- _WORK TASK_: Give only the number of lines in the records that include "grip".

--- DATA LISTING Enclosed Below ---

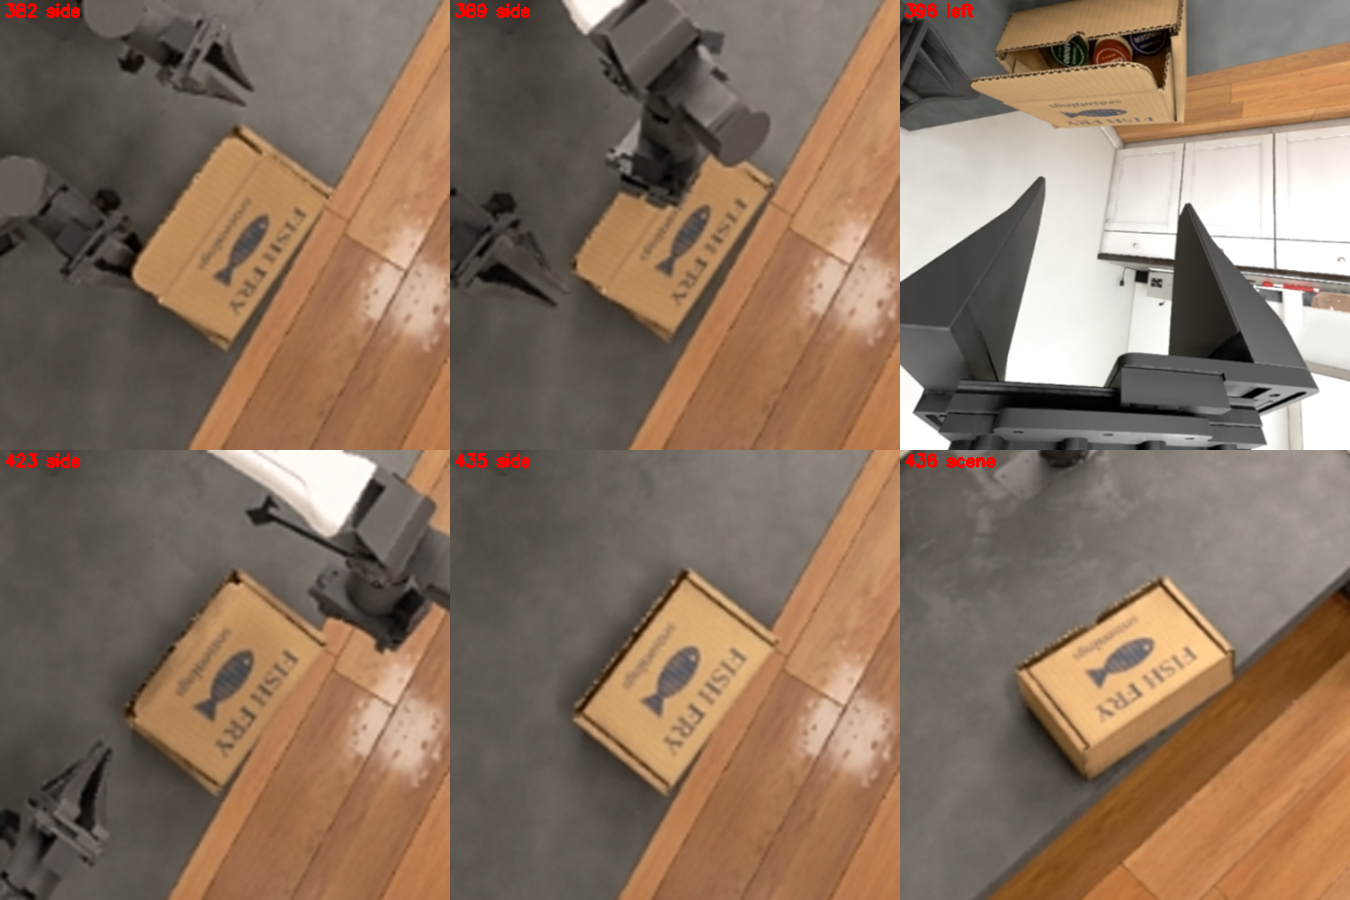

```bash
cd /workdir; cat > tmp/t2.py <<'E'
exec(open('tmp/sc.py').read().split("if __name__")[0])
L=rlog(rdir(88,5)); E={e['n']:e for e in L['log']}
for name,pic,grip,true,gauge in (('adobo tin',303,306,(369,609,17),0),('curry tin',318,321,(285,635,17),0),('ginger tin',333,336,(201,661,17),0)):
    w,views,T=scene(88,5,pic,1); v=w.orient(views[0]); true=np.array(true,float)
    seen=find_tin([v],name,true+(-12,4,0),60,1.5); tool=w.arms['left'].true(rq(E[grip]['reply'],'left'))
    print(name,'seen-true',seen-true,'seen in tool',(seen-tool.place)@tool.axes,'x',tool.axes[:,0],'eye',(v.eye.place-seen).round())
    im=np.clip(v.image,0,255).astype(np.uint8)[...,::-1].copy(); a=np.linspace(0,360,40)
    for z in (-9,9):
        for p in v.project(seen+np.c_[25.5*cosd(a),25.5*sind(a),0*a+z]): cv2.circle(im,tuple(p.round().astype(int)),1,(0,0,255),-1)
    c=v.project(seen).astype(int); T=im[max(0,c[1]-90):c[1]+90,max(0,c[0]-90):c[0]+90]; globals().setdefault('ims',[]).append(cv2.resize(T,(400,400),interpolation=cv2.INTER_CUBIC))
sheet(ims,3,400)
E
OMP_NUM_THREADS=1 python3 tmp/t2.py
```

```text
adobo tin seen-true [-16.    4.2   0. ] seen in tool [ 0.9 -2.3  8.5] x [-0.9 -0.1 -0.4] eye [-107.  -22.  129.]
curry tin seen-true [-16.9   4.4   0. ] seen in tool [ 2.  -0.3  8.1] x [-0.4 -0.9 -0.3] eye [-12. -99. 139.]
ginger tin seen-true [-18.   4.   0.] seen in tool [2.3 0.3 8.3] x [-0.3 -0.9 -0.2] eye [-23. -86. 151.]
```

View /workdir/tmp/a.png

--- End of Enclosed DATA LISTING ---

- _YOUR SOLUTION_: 2